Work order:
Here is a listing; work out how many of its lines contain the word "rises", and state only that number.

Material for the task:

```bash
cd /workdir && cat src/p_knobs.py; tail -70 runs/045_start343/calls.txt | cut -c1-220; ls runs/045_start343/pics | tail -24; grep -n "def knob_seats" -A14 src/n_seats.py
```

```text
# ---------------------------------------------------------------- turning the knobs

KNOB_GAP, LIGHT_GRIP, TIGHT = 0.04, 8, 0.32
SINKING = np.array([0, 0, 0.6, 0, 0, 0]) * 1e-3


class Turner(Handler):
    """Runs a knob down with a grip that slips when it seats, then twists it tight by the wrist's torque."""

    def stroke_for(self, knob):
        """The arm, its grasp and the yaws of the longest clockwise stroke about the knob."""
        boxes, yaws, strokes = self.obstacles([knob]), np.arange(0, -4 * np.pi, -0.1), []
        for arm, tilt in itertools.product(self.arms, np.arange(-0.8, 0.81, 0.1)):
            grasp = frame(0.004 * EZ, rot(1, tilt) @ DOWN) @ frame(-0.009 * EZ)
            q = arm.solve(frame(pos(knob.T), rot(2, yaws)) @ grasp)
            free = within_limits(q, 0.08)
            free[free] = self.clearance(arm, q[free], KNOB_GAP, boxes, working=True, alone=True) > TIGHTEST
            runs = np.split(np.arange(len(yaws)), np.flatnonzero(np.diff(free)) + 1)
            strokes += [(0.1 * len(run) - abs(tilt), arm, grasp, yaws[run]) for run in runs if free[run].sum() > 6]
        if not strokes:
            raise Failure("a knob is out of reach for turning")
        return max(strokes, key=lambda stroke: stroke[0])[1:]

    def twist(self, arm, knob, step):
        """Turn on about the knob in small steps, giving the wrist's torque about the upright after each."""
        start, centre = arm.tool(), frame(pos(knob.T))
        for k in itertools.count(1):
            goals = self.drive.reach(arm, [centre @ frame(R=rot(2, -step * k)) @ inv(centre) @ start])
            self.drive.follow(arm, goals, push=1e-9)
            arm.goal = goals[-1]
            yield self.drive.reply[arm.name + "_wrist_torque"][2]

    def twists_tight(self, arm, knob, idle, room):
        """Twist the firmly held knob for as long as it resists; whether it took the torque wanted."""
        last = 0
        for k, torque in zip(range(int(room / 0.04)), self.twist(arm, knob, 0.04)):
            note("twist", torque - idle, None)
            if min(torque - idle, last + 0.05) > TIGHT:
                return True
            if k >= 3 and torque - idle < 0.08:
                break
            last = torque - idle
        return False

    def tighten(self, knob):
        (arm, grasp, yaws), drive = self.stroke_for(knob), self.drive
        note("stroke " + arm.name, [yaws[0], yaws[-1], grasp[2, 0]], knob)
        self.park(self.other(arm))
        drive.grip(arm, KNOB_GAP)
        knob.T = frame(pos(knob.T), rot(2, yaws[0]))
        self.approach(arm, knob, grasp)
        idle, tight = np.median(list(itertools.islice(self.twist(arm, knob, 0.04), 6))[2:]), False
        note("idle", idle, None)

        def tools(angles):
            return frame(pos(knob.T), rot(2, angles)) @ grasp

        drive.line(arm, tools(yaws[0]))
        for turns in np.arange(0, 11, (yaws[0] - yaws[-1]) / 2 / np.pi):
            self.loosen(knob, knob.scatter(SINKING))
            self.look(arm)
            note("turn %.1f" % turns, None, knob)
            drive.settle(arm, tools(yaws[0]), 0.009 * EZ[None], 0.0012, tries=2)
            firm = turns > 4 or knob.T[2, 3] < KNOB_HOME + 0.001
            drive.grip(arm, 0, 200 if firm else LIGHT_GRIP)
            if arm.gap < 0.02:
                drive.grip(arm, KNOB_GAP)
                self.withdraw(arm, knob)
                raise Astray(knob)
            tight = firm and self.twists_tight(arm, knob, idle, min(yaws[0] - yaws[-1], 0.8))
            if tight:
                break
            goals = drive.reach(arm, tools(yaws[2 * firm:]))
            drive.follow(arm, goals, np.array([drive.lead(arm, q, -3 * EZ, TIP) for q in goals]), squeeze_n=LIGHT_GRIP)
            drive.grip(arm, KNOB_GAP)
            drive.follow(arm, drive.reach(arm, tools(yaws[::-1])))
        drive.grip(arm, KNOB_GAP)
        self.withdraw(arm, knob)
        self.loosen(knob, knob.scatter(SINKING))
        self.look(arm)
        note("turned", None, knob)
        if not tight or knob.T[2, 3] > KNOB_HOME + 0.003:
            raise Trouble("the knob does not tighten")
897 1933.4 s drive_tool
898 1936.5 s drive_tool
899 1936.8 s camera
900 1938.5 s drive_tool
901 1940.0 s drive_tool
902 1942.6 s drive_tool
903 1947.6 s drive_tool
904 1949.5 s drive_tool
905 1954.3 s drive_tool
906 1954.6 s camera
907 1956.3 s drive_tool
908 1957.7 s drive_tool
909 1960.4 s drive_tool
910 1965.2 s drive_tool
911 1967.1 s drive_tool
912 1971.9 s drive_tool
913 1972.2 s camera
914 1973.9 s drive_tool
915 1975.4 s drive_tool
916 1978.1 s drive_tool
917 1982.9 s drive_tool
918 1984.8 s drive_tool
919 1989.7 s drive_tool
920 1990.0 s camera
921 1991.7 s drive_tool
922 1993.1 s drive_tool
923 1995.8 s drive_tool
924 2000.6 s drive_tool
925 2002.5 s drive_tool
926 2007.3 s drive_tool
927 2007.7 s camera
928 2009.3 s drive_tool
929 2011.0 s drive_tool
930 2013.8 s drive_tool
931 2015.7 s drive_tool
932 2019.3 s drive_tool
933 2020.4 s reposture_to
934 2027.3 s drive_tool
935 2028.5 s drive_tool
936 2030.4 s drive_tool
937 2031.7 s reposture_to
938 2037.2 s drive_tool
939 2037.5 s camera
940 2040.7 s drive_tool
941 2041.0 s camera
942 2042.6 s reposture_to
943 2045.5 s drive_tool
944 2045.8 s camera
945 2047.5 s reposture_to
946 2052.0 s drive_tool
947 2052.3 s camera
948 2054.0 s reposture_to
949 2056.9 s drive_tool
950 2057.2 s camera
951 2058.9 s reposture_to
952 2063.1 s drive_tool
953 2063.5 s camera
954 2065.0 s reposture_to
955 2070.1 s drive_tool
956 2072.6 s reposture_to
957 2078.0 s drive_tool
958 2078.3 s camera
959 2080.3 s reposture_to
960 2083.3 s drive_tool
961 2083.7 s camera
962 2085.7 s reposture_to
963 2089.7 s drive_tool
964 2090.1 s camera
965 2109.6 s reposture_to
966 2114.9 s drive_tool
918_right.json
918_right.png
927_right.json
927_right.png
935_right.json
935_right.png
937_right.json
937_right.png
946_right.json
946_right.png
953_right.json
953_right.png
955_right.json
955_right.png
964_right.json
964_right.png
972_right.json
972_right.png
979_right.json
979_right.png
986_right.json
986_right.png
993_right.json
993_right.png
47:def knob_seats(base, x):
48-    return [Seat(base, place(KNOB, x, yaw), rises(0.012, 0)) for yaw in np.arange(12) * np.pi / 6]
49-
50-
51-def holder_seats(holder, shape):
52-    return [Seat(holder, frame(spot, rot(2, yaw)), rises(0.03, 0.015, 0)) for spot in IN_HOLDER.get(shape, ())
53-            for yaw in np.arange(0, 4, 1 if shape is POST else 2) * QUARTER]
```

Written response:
2